Why did Charles Darwin – a rich and staunchly honest man – dedicate himself privately to developing a subversive theory of human evolution between 1837 and 1839? Why did he carry on tenaciously researching this subject for nearly three decades before publishing The Descent of Man in 1871? A thorough review of Darwin's achievements provides us with the answer. According to popular belief, Darwin was a heroic genius who had discovered some precious fragments of a reality beyond the view of simple mortals. He was a great scientist who continued to carry out the work of a scientist, not a Victorian naturalist consumed by a moral passion.

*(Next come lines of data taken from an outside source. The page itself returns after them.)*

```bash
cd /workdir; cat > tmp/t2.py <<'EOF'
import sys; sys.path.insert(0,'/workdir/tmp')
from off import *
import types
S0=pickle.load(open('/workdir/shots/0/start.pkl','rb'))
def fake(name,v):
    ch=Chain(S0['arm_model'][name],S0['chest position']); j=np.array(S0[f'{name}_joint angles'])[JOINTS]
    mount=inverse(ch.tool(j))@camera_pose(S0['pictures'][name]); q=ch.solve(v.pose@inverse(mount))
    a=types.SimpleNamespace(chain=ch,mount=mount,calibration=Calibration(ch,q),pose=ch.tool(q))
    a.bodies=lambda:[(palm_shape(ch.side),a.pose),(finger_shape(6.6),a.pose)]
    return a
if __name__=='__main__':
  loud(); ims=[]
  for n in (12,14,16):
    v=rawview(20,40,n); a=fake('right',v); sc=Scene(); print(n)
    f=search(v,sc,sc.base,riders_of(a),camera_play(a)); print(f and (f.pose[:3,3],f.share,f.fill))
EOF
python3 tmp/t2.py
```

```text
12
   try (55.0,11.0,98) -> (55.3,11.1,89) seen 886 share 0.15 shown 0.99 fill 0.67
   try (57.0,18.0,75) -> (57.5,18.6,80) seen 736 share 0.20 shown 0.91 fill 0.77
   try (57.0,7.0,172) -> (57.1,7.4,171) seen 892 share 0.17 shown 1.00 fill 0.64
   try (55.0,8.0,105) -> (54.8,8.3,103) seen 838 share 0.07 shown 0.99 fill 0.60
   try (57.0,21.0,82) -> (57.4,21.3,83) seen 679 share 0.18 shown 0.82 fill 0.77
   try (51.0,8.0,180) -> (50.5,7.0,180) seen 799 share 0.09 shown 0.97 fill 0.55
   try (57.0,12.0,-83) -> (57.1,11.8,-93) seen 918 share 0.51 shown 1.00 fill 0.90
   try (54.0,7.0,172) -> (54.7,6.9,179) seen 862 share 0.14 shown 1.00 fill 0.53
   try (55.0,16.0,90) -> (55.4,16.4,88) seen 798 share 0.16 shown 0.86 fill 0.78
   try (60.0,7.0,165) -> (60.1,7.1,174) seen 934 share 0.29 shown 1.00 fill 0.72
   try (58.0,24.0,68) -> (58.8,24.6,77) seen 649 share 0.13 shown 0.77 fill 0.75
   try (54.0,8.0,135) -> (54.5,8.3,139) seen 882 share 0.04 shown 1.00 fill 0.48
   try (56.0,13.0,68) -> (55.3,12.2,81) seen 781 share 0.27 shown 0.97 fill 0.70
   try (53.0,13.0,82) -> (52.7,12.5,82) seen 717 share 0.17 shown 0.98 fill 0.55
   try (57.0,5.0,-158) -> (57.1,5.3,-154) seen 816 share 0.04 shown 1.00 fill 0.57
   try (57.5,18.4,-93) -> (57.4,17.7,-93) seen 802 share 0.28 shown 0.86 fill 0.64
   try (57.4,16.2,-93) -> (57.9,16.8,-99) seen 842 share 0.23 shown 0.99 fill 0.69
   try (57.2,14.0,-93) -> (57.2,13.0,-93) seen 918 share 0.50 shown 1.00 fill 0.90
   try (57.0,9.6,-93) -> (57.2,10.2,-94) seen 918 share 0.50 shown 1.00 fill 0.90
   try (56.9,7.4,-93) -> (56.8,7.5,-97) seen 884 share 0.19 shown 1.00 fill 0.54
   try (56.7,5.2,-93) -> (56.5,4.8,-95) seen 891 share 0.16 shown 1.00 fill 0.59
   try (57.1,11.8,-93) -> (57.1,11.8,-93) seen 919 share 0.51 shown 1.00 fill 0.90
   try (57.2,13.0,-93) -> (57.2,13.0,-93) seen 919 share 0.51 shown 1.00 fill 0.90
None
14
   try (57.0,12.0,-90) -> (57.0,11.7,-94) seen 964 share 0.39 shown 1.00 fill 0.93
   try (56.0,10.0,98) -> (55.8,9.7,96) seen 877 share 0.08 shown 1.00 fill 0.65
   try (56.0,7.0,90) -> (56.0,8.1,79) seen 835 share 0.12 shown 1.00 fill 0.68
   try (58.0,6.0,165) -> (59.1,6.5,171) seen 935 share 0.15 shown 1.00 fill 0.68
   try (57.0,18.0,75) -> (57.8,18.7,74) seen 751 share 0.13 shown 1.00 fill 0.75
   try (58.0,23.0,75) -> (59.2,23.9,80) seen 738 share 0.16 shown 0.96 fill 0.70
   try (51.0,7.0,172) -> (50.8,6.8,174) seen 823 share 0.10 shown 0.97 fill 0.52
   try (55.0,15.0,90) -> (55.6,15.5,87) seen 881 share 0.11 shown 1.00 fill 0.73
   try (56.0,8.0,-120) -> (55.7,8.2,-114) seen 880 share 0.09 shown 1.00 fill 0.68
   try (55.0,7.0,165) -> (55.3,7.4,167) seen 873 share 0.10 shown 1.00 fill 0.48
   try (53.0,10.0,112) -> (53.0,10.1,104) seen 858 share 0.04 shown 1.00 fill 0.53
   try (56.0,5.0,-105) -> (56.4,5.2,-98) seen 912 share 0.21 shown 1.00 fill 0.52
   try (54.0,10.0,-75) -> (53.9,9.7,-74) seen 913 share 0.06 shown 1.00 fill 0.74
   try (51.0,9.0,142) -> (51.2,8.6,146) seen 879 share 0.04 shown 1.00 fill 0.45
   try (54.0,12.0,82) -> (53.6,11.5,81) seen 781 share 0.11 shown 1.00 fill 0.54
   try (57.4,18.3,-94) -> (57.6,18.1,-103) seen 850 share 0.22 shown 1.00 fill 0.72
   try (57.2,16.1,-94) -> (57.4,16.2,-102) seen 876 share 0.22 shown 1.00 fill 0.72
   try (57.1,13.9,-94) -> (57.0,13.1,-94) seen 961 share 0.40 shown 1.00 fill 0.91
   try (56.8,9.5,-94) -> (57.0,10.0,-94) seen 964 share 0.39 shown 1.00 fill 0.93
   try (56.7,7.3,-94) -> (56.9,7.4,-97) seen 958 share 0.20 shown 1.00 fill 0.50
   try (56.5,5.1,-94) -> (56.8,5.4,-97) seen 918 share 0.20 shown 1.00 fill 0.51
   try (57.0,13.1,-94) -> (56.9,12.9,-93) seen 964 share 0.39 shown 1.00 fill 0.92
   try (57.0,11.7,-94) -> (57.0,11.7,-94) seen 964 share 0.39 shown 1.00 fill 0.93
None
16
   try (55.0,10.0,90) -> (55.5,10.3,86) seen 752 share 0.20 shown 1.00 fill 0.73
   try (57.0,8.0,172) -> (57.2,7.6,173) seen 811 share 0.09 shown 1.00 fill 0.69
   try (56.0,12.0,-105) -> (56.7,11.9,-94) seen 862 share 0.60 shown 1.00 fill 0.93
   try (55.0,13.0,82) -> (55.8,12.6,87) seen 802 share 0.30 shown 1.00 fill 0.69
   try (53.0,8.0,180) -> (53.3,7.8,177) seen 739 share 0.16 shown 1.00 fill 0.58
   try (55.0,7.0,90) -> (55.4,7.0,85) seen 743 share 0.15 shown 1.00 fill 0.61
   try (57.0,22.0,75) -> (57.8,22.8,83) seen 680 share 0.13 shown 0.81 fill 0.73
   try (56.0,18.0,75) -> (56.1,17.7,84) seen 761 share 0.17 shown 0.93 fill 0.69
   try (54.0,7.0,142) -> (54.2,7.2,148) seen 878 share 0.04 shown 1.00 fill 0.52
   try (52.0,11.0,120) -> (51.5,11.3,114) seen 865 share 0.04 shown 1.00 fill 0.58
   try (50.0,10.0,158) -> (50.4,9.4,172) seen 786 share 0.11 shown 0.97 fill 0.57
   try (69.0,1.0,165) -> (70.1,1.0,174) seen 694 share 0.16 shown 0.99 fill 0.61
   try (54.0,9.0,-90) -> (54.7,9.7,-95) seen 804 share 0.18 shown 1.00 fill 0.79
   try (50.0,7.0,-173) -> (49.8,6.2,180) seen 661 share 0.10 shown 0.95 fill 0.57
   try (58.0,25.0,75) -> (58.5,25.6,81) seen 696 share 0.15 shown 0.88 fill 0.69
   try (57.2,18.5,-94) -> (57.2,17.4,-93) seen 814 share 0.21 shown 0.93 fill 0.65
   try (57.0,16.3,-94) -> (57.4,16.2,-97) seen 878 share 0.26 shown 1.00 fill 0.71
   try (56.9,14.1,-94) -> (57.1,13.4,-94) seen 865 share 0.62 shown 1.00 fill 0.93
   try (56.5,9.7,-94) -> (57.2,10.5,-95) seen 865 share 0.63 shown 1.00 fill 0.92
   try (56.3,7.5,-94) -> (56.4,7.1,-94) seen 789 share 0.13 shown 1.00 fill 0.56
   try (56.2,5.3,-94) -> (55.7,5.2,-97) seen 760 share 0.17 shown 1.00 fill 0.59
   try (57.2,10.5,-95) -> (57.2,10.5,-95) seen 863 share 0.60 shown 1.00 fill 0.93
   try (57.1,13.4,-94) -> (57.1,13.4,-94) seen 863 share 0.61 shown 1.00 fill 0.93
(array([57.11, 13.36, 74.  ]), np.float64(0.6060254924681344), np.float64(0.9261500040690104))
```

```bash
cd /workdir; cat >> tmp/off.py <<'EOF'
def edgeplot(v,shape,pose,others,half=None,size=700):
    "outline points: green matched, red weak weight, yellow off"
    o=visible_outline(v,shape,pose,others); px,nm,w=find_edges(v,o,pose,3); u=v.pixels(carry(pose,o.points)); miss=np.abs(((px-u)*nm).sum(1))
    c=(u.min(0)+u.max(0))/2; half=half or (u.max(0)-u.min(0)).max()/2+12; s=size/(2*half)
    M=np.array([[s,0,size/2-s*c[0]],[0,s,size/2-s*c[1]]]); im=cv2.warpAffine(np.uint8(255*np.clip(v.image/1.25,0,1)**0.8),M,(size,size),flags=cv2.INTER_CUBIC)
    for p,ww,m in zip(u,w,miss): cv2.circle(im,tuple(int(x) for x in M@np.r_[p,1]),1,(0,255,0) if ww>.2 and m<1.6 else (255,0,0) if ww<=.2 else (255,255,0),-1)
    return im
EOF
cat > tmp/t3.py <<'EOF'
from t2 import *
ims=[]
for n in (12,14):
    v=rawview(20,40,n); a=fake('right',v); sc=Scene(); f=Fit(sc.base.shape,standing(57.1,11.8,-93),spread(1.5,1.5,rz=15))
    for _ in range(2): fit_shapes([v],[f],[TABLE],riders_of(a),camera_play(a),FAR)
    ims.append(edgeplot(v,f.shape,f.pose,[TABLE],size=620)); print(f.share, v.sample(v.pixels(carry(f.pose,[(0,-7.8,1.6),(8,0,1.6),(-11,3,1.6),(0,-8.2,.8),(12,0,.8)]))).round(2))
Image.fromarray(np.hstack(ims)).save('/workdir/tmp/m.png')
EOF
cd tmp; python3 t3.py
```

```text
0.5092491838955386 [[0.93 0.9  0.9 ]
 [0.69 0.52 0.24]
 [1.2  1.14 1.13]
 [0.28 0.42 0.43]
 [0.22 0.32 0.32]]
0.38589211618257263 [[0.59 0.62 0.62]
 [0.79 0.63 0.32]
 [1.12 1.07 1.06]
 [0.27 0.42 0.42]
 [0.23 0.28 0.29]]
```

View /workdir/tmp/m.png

However, today we should examine the circumstances that enabled Darwin to elaborate his theory based on the cultural resources that were available to him. Behind his work on the origins of humanity lay his conviction that all races were from the same family, a belief that had its roots in the most important moral movement of his times: the abolition of slavery. In the opinion of the abolitionists, the human races were members of one and the same family with a common ancestry. Darwin extended the concept of "common origin" to the rest of the living creatures, in such a way that he linked together not only the human races, but all races. Darwin’s science had nothing in common with the dispassionate practices of textbook caricatures, but instead they were motivated by human needs and weaknesses. One of our best-known theories may even have been conceived out of humanitarian interest.
James R. Moore
(Professor of the History of Science at the Open University, Milton Keynes, UK)

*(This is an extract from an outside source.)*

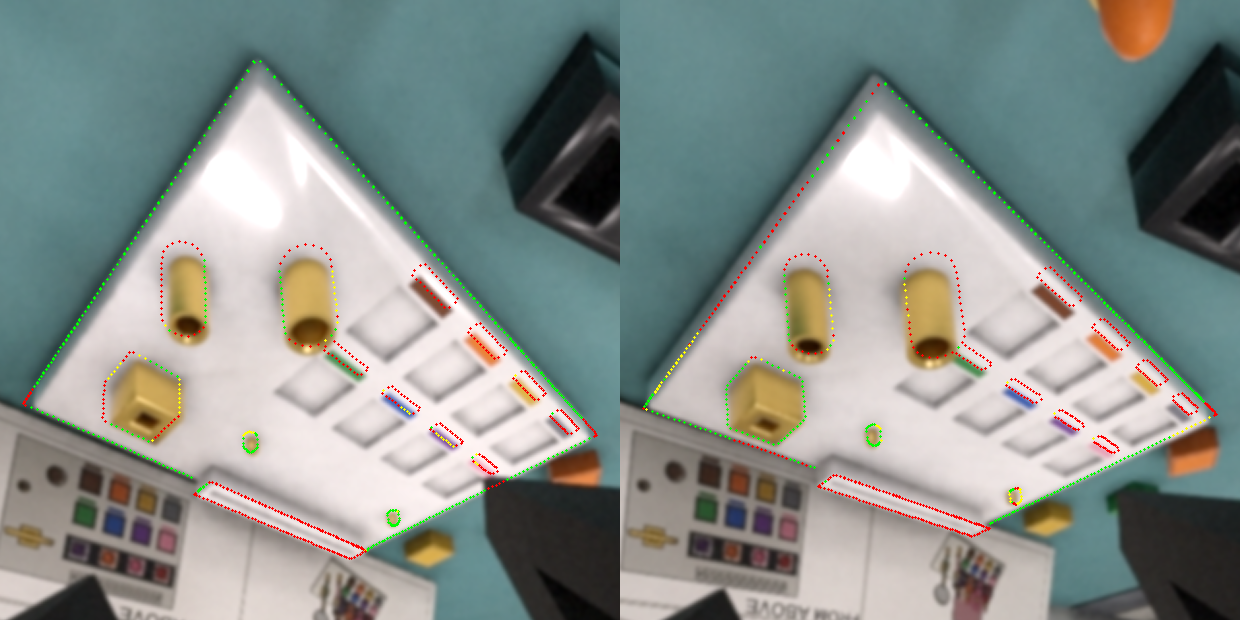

Dr. James R. Moore, Professor of the History of Science at the Open University of Britain will give two lectures in Barcelona on 15 and 16 March, thanks to a collaboration between the Institución Milà i Fontanals (IMF) of CSIC, the Residence for Researchers CSIC-Generalitat of Catalonia and the Catalan Society for the History of Science and Technology (SCHCT). It will be the first time that Moore – one of the most influential historians and a leading biographer of Darwin – has given a lecture in Spain. The first of these opens the series of lectures titled "Humanitarianism, science and medicine in peace and war", while the second will form part of the SCHCT Symposiums 2011-2012.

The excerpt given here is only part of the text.